Decía Dumas en El conde de Montecristo que «el abismo se encuentra entre la cresta de dos olas», y supongo que tenía algo de razón. Esto es algo que sucede mucho en el oficio literario. Porque qué bueno eres, qué destreza con las palabras, vaya novelón que te ha salido. Solo tú sabes las horas que te ha llevado, la de barbaridades que has hecho para documentarte como es debido en ese monasterio tibetano y cómo ha sufrido tu integridad física al querer experimentar —al igual que tu personaje estrella— qué se siente al bucear entre tiburones. Y ahí vas, con tu manuscrito honesto y vital, hecho de rasguños y escrito a navajazos. Mereces triunfar. Y triunfas. Ni te lo crees. Navegas como un surfista experimentado sobre las olas, bailando en la tabla. Adelante y atrás, saludando y mandando besos al personal. Que ya sabes que el juego se puede acabar en cualquier momento, porque todavía no te has vuelto gilipollas.

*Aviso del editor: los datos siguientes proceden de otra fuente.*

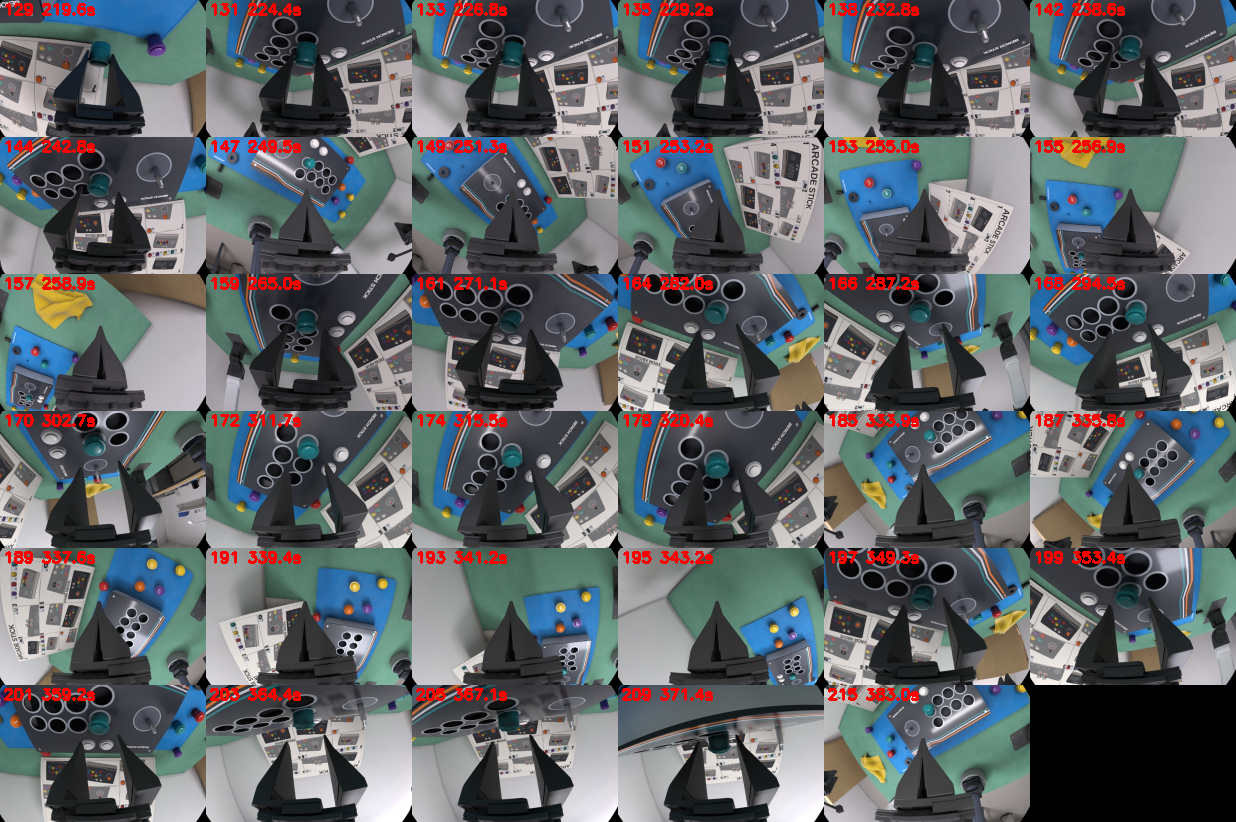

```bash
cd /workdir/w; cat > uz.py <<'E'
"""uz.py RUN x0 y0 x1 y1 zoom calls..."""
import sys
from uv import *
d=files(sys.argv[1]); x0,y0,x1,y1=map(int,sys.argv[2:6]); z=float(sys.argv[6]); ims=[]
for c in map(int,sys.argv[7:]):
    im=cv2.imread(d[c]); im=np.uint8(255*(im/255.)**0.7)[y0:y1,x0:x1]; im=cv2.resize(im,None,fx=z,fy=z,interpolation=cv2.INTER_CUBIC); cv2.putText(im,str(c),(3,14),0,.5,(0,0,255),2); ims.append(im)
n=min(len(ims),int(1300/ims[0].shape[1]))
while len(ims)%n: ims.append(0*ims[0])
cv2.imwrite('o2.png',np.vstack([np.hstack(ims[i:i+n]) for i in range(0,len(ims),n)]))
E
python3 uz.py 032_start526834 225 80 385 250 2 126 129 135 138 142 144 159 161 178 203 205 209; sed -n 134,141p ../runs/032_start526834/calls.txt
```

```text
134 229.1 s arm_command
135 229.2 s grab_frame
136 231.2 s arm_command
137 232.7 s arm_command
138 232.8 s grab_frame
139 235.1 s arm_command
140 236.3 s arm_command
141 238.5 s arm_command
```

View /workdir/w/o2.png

Estos días he observado algunos fenómenos exitosos del panorama literario, y me ha gustado comprobar cómo tenemos buenos ladrones de olas, que se lanzan al mar sin prestar atención al lúgubre abismo. Que no es que no sepan que está ahí, pero para qué deshilachar la esperanza antes de empezar. Javier Castillo triunfa con la adaptación en Netflix de La chica de nieve —en los primeros puestos de visualización mundial— y, a la vez, saca su novela El cuco de cristal, que al día siguiente de su lanzamiento ya reclamaba una segunda edición. Solo Castillo, y su familia, sabrán todo el esfuerzo y trabajo que ha supuesto la gesta. Sin embargo —y no hablo de este caso concreto, sino en general—, siempre llegan esas voces chillonas y pestilentes que reclaman atención para sí mismas criticando el trabajo ajeno. Me fascina que la mayoría de las veces esos comentarios mordientes vengan de los propios escritores, de los compañeros. ¿Corporativismo? No, hombre, no, ¿eso qué es? ¿Respeto gremial? Tampoco. Se entona más bien un «¿por qué él sí y yo no?». Es un tema bostezante y aburrido, porque la envidia es tan vieja como el mundo.
Sigamos con los intrépidos bailarines sobre las olas, que es un asunto más interesante. También he observado estas semanas los pasos decididos de Máximo Huerta, que ha puesto Buñol en el mapa abriendo La Librería de Doña Leo. Está arrasando con su último trabajo, Adiós pequeño, y con su encantadora librería. Si yo viviese cerca, iría con frecuencia y él, al verme, entornaría los ojos y me ofrecería una sonrisa.
—Oruña, ¿aquí otra vez?
—Otra vez. ¿Sabes el libro que me recomendaste el otro día, el de la Primera Guerra Mundial? Buenísimo. Recomiéndame otro.
Y él, que es muy lector, con infinita paciencia buscaría para mí el viaje perfecto. Debatiríamos un rato sobre las nuevas corrientes literarias francesas y yo criticaría sin pudor algún libro que viese por allí, solo por continuar con el coloquio.
Ya sé, ya sé que eso son fantasías mías, pero qué bueno que tengamos escritores en España que hagan soñar a tantos. Creo que los autores desconocidos también deben perseverar, preparar bien sus tablas y lanzarse al agua. Los necesitamos. Necesitamos sus relatos, su coraje e imaginación: las historias nos dan nuevas perspectivas. Las muy cabronas no nos dejan languidecer, porque aprietan cerebro y corazón. Como decía Dumas en El conde de Montecristo, «toda la sabiduría humana está en estas dos palabras: confiar y esperar». Así que alegrémonos por los Javier Castillo, los Máximo Huerta, Dolores Redondo o Elísabet Benavent que inunden las librerías, y por los que vengan. No importa el abismo: sigamos nadando, que siempre se llega a alguna orilla.